I've started following a new quilting blog called Modify Tradition, which is attempting to create a modern looking sampler quilt using traditional blocks. They're talking a lot about different elements that often appear in modern quilts, most of which has been pretty interesting.

In any case, below the cut will be close-ups of each of the blocks and a little blurb about each.


08 November 2009

Notes about this blog

So I decided to blend my three blogs here into one. I haven't been keeping any of them as up to date as I'd like, so I suppose I thought maybe I'd keep on top of it a bit better if I don't feel as if I have so many things to tackle. If I update once a week on any of my given subjects - books, crafts, or food - I think I'll be happier than if I feel that I need to do something with all three.

I've been playing around with my tagging today, trying to work out the best way to make things findable but not have so many the tags become useless, and I wonder if maybe I should have something very general as well as all my specifics - a tag for book posts, one for crafting posts and one for food posts - so that if someone is interested in one thing but not another it'll be easier to filter out the stuff that doesn't interest them. Hm.

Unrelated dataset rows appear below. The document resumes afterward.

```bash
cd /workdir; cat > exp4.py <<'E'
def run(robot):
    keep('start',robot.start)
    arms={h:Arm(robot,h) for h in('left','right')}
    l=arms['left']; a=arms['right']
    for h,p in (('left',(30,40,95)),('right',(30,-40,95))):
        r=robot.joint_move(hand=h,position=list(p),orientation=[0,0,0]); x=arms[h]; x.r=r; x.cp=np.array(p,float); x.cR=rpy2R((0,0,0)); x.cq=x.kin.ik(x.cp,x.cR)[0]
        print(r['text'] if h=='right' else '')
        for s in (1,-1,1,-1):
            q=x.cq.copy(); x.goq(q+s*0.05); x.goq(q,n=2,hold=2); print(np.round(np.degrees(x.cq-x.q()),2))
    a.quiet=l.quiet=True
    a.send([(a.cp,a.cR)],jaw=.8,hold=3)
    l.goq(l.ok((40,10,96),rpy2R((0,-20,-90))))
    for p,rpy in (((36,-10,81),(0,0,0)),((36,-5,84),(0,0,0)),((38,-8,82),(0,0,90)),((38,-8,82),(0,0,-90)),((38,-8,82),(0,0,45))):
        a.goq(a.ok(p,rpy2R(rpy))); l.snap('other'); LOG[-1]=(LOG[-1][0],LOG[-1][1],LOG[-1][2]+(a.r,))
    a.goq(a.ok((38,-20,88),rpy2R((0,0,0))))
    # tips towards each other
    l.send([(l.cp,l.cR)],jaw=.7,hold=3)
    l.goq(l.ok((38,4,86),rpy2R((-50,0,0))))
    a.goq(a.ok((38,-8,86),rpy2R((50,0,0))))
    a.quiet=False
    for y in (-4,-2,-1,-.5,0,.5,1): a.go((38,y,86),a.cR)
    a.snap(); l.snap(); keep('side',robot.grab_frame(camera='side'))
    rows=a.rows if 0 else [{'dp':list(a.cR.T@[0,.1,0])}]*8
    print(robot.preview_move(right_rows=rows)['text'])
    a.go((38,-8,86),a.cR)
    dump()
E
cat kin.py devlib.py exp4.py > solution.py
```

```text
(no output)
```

I'm trying to figure out if this program has an option for "cutting" long entries, so that part of them is hidden, rather than every long post being a mile long. Guess I should search through the help files. [ETA: Success! Now to go through and do that to my longer entries... one of these days.]

Also, I need to/want to figure out how to adjust the size of this blog - it irritates me to no end that blogger sets all their layouts to such a small size. I'd prefer it to a be a percentage. For example, the width of my content should be about 80% the width of the screen, with 80% of my content devoted to the entries and 20% devoted to the side bar. I don't know if I have the patience to filter through the html and fix it though.